Chinese carmakers with cheaper battery technology are making a play for Europe | Tobias Schwarz/AFP via Getty Images

Foreign Minister Baerbock has also taken a tougher line, warning companies that they won’t be bailed out with taxpayers’ money if “things go wrong” in other parts of the world. Her stance has not gone unnoticed by Beijing. When Baerbock visited China in April, her counterpart Qin Gang warned Berlin it should be thinking about its business interests.

“Both sides should maintain and advance existing cooperation, create a favorable environment and stable expectations for cooperation between enterprises of the two countries, and provide stronger growth drivers for the global economy,” Qin said.

Germany’s first National Security Strategy, released last week, criticizes China for disregarding human rights, although the document does not go further into detail. Berlin also plans to release a dedicated China strategy in July.

For the automaker, the Green Party’s China policy has become a headache. “It’s crazy what Habeck and Baerbock are doing at the moment … [They] just try to bring confrontation to the world,” said Ferdinand Dudenhöffer, director of Center for Automotive Research, an industry group with close ties to Volkswagen and to Chinese carmakers. “It’s really crazy.”

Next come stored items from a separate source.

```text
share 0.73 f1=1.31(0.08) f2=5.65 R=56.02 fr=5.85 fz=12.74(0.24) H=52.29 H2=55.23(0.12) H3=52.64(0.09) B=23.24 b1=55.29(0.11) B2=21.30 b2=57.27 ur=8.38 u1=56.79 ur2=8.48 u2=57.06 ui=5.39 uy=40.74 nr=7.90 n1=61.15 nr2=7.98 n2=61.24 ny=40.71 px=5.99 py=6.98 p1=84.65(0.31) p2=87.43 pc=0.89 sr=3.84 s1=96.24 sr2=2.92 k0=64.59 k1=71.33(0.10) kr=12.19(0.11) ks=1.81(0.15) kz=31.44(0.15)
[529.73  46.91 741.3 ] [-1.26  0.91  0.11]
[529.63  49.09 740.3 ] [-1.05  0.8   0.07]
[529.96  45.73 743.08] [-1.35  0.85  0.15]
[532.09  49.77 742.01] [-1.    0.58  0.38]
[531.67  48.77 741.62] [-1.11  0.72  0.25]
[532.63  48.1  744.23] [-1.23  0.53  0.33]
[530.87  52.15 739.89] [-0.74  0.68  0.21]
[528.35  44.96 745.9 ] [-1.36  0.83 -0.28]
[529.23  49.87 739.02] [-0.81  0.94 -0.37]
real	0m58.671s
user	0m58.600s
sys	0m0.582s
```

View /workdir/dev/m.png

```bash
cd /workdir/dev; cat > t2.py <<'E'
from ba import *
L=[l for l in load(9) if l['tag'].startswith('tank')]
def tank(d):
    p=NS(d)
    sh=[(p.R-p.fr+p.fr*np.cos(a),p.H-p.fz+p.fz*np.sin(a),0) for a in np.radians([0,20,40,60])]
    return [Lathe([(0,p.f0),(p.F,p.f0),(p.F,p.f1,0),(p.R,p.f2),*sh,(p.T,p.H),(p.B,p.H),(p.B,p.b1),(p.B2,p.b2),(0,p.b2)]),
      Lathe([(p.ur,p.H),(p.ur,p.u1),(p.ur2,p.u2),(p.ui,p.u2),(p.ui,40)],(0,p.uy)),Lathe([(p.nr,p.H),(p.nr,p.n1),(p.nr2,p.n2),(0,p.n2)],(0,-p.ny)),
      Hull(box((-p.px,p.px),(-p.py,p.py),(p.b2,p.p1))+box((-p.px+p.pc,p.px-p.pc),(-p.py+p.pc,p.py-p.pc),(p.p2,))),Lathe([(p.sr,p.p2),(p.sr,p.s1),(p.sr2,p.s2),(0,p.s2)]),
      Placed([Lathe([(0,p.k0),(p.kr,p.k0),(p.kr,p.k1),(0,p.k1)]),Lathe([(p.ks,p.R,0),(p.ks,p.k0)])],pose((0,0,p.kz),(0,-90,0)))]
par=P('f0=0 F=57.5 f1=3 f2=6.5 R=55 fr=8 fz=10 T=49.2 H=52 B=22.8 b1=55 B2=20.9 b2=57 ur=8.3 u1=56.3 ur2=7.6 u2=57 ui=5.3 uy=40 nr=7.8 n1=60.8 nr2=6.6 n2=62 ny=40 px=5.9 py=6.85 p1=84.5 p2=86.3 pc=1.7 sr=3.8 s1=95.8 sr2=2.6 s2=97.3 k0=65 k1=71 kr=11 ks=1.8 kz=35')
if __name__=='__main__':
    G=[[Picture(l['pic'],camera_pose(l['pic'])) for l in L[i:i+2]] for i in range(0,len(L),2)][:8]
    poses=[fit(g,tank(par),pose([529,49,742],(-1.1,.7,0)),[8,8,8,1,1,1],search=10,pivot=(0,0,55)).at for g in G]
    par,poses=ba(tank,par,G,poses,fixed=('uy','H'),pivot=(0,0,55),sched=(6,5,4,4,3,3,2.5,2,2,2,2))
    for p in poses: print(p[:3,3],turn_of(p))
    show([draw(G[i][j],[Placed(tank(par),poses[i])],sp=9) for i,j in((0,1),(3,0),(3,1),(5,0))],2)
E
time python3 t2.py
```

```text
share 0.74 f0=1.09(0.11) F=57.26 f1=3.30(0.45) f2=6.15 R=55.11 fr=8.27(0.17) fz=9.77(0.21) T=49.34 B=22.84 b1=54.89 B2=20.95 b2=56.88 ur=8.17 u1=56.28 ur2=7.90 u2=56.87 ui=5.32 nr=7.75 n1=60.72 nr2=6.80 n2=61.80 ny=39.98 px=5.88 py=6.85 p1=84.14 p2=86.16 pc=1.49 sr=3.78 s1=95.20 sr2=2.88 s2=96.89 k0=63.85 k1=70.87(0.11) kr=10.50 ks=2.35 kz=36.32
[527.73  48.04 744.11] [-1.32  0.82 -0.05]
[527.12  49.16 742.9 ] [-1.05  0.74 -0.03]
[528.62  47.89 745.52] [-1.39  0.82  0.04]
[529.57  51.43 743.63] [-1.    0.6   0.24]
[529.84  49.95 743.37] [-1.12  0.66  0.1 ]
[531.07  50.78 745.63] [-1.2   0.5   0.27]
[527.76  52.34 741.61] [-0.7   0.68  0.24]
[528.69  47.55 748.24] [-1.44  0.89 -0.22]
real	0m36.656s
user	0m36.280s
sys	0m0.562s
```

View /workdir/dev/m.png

Dudenhöffer insisted the German carmaker had done everything within its capacity to ensure good labor standards in the Xinjiang plant. He didn’t believe the company had broached with Beijing the possibility of the plant’s closure or the transfer of its ownership to its Chinese partners. “I think they discussed it internally, but … if you start to talk about that issue [with the Chinese], then you start to go into opposition with the most important market you have in the world,” he said.

The EV threat

The irony is that Volkswagen’s morally expensive bet may not even pay off.

After enjoying decades of market leadership, the German auto giant is struggling to cope with the impending demise of the combustion engine and is facing unprecedented challenges from Chinese-made electric vehicles, which are now set to become the “greatest risk” facing European carmakers, according to a report by Allianz Trade.

Even as Volkswagen doubles down on the Chinese market, Chinese carmakers with cheaper battery technology are making a play for Europe, with brands like BYD, Great Wall, Nio and Xpeng launching across the Continent.

While electric vehicles only make up around 5 percent of European sales, EU regulators have mandated a phaseout of the combustion engine by 2035. One analysis predicts Chinese imports could make up nearly a fifth of all European sales by 2025 — bad news for local legacy brands.

Even if Volkswagen does find a way to hold out at home, its investments in China could be at risk if Europe raises trade barriers against Chinese vehicles, as France has been calling for. Such a move would almost certainly lead to reciprocal action from Beijing, which has not shied away from using its regulatory muscles to push its diplomatic interests.

In 2017, for example, when South Korea sought to buy a missile defense system from the U.S. in order to stave off the threat from North Korea, Beijing vocally opposed the move, and sales of Hyundai and Kia models subsequently plummeted, sparking rows with dealerships and plant closures.

Under President Xi Jinping, China has also sought to diminish the market share of foreign companies. In telecoms, for example, European players like Ericsson and Nokia have been crowded out by homegrown heavyweights Huawei and ZTE. China may have needed Western companies to jump-start its industrial development, but with Xi seeking to present China as an alternative to the West, that utility is quickly fading.

In other words, for Volkswagen’s executives, cake-throwing protesters may be the least of their worries.